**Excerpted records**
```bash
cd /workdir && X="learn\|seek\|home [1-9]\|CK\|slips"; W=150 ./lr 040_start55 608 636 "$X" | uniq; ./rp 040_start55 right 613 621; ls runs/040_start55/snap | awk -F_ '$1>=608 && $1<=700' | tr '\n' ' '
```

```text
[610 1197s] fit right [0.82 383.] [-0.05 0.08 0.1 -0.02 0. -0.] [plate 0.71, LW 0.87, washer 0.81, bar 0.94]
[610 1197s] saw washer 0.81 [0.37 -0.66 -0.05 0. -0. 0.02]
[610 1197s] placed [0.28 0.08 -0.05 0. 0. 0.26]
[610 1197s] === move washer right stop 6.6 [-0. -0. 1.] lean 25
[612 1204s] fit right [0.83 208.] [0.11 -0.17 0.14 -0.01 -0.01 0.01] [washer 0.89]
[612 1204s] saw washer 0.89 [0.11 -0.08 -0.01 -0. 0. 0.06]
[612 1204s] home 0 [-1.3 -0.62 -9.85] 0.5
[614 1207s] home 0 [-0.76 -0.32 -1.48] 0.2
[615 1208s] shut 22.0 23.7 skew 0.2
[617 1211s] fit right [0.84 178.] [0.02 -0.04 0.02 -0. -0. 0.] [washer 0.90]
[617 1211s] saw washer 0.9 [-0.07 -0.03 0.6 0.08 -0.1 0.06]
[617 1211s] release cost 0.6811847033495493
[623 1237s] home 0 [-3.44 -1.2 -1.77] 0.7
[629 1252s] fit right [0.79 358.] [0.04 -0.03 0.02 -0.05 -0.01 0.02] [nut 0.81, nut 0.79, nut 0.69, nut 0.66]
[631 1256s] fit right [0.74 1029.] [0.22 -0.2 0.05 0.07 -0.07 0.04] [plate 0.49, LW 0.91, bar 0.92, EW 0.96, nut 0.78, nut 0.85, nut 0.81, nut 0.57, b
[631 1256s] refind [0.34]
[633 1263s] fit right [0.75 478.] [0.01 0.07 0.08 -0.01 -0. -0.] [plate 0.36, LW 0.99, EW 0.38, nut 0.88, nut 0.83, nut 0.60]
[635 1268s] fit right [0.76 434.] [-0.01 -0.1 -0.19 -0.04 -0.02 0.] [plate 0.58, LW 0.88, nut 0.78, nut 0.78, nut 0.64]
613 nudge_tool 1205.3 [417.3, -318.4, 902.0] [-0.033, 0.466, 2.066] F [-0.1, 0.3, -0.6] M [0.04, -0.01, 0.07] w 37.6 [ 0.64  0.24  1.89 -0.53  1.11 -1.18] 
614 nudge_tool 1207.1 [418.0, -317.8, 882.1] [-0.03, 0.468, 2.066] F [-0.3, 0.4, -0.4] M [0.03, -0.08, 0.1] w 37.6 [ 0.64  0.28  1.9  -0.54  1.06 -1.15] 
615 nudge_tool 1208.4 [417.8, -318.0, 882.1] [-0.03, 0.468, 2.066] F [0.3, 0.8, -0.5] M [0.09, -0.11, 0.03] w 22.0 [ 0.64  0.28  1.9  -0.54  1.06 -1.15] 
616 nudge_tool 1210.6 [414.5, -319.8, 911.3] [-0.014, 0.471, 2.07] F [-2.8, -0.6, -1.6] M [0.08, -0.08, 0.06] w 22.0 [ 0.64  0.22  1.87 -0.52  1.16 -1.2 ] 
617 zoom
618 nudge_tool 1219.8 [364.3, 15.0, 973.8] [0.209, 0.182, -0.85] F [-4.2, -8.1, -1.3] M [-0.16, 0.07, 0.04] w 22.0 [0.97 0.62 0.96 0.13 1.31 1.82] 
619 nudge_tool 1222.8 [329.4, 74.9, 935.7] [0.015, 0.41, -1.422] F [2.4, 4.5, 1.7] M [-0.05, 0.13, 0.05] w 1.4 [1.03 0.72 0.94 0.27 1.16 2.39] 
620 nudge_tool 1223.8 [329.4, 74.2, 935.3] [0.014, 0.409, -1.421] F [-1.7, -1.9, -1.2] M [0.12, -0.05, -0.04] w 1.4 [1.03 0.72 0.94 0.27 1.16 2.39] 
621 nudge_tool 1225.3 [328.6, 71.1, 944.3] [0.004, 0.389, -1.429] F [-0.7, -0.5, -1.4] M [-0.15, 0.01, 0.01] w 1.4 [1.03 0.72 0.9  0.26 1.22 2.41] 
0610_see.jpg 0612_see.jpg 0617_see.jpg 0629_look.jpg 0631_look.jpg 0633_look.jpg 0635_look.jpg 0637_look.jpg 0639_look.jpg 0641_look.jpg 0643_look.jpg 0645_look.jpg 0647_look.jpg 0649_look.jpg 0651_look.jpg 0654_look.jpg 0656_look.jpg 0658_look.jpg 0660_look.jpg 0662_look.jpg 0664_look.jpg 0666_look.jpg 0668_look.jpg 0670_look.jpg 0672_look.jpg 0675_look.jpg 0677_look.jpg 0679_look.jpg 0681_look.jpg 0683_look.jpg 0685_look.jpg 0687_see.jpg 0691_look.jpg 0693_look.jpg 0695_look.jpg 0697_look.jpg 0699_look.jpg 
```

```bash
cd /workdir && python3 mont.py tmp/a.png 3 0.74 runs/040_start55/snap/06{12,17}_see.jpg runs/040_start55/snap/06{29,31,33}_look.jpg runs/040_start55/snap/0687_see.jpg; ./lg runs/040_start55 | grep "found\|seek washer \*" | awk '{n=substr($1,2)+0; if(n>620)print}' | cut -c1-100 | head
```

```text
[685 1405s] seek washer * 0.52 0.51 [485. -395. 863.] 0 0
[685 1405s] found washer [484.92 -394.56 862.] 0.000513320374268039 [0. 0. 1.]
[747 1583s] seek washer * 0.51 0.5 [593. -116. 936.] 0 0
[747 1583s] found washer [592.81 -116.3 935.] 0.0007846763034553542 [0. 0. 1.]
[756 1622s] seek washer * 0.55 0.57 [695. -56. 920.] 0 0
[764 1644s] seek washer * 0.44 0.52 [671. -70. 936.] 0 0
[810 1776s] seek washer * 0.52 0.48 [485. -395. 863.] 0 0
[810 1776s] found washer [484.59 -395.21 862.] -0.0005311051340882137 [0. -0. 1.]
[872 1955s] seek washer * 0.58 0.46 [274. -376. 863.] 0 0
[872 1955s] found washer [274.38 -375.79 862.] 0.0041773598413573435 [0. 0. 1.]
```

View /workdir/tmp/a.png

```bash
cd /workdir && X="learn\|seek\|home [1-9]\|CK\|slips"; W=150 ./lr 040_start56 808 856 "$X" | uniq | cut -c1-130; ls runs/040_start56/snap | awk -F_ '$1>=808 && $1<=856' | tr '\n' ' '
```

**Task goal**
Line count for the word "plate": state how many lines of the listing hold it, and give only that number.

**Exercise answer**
4